- Born: Crouch End, London, England
- Occupations: Actor; writer;
- Years active: 1996–present
- Known for: Pretty Little Liars Hand Of God New Girl Daddy's Head

= Nathaniel Martello-White =

British actor

Nathaniel Martello-White is a British actor and writer. Having appeared in several productions of the National Youth Theatre, he graduated from RADA in 2006 and since has performed in films, television shows and theatre.

His film credits include Deadmeat (2007), The Sisterhood of the Traveling Pants 2 (2008), Red Tails, Hard Boiled Sweets and Life Just Is (all 2012). He has also appeared in the television series Doctors, Trial & Retribution, Party Animals, Mongrels, Law & Order: UK, Misfits, Death in Paradise, Silk, Horrible Histories and Collateral. In 2020, he portrayed Rhodan Gordon in Mangrove, part of Steve McQueen's Small Axe series.
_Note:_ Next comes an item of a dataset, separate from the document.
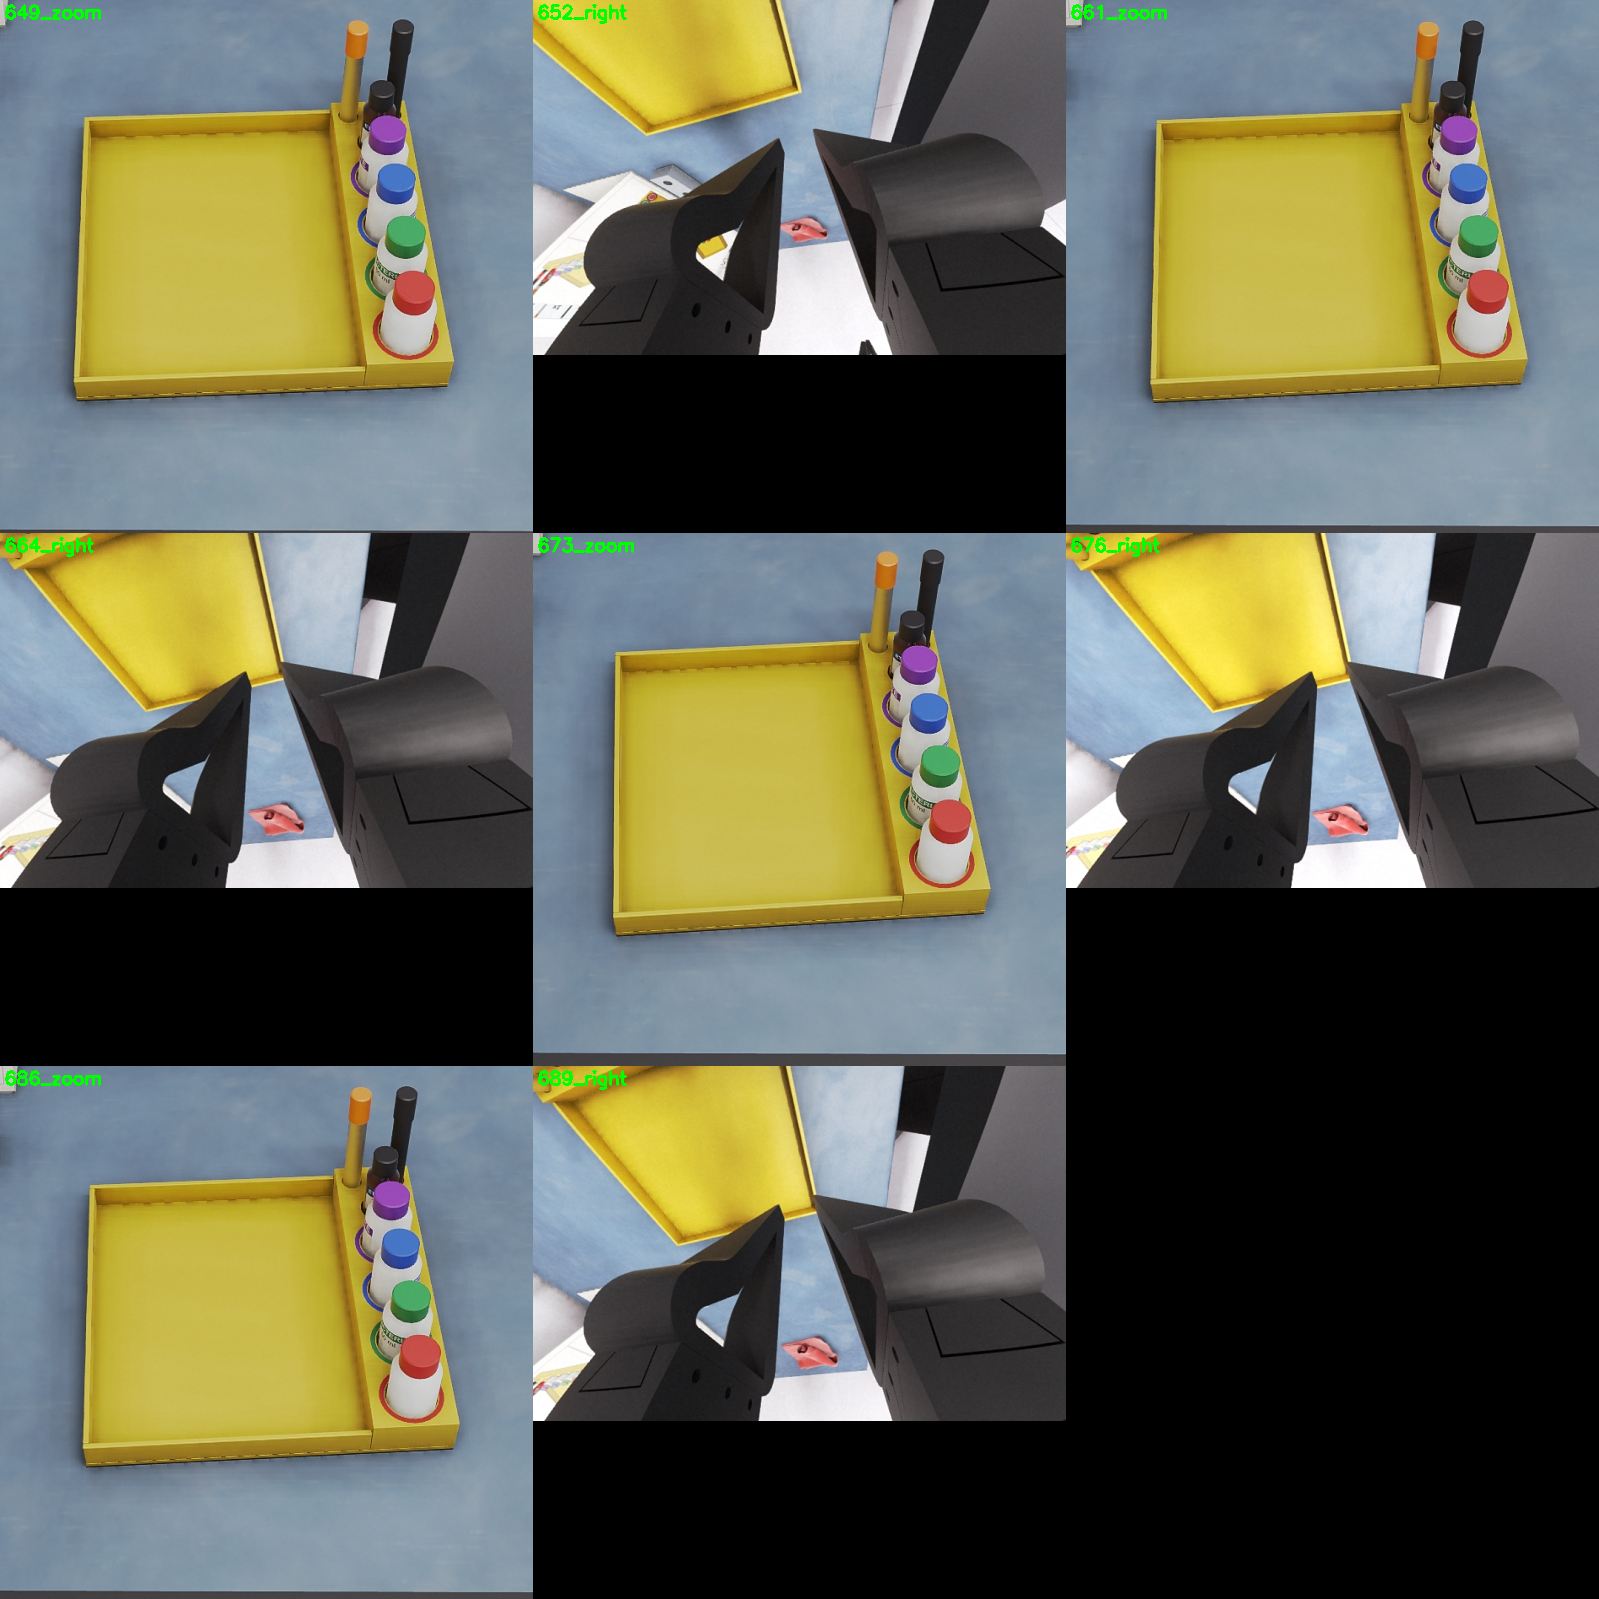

His theatre credits include Edward II and Romeo and Juliet at the National Theatre, A Midsummer Night's Dream and Marat/Sade with the Royal Shakespeare Company, and Joe Turner's Come and Gone at the Young Vic; he also appeared in People, Places and Things (2015) at the National Theatre, reprising his role when the production transferred to the Wyndham's Theatre in March 2016.

He is also a writer and has written an anthology of poetry entitled A Western Nightmare. In October 2012 his play Blackta was premièred at the Young Vic.

In 2024, Martello-White had a main role participation in the British horror film Daddy's Head along with Scottish actress Julia Brown.